Rodoljub Šabić ricopre la carica di Commissario per le informazioni di interesse pubblico e per la protezione dei dati personali da ormai dodici anni. Ha praticamente fondato questa istituzione, consolidandola nel corso degli anni, accrescendone la reputazione col suo impegno nel creare condizioni affinché l’accesso alle informazioni di interesse pubblico divenisse più facile e immediato, non solo per i cittadini ma anche per i media e giornalisti. Negli ultimi anni, svolgendo l’incarico pubblico affidatogli, Šabić è più volte entrato in grave conflitto con l’esecutivo. In prossimità della scadenza del suo secondo mandato, non più rinnovabile, molti tra i rappresentanti della società civile si chiedono chi verrà a sostituirlo e se l’accesso alle informazioni andrà a restringersi.

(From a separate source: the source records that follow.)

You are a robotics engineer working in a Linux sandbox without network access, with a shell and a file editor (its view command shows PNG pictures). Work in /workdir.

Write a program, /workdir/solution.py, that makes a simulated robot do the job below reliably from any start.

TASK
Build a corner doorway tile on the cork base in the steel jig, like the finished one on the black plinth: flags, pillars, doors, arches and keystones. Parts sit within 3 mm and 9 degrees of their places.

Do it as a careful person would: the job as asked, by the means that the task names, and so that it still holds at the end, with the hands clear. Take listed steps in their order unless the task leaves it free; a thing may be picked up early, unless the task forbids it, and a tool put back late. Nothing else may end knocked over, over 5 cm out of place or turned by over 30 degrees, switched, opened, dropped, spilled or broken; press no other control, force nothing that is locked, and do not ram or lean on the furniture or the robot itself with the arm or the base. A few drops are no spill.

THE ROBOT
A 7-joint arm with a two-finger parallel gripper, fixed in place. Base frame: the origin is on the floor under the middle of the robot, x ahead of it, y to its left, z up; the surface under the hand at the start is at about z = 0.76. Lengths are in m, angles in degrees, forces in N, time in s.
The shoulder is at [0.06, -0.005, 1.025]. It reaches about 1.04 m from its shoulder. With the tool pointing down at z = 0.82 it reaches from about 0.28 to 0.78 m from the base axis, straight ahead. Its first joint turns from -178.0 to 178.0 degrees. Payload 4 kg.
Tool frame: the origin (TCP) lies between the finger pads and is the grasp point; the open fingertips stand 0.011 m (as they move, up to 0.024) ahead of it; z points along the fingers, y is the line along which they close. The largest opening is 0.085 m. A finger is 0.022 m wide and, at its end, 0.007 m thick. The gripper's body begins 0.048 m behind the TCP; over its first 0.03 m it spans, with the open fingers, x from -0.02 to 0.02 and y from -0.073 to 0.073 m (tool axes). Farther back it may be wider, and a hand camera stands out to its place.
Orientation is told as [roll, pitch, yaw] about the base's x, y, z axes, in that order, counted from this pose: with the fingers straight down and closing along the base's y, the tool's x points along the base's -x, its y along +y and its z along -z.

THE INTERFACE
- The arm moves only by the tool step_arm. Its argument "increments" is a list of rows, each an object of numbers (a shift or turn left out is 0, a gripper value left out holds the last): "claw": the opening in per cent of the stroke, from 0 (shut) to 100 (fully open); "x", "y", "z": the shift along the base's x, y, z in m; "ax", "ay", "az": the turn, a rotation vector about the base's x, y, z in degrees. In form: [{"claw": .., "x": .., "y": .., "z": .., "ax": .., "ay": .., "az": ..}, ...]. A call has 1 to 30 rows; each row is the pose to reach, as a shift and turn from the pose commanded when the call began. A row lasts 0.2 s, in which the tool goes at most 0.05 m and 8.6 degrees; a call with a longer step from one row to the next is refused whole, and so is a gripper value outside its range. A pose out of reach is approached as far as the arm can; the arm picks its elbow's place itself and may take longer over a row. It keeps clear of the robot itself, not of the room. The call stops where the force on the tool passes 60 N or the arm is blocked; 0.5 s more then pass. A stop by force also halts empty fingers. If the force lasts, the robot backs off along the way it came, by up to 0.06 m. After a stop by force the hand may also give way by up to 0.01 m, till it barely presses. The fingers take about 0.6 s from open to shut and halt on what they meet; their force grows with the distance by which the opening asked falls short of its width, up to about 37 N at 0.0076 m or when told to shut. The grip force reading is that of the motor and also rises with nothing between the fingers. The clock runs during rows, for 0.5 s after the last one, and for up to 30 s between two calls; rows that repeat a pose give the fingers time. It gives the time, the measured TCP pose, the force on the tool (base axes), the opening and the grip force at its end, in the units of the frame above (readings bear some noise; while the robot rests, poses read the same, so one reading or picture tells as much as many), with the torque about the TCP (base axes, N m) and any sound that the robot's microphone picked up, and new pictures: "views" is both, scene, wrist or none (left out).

Šabić si è trovato coinvolto in uno scontro particolarmente duro con l’establishment per via del caso Savamala. Si tratta della demolizione di alcuni edifici in una zona del centro di Belgrado, avvenuta in piena notte, con “l’appoggio“ di un gruppo di uomini mascherati, muniti di mazze da baseball, e con la complicità della polizia che si è rifiutata di rispondere alle chiamate dei cittadini che le chiedevano di intervenire. L’inchiesta relativa a questo episodio procede a passi molto lenti, ragione per cui il Commissario ha chiesto che venisse reso pubblico il curriculum vitae di Sanja Đurić, procuratrice incaricata del caso. Richiesta alla quale l’Ufficio del procuratore ha risposto sporgendo denuncia nei confronti di Šabić.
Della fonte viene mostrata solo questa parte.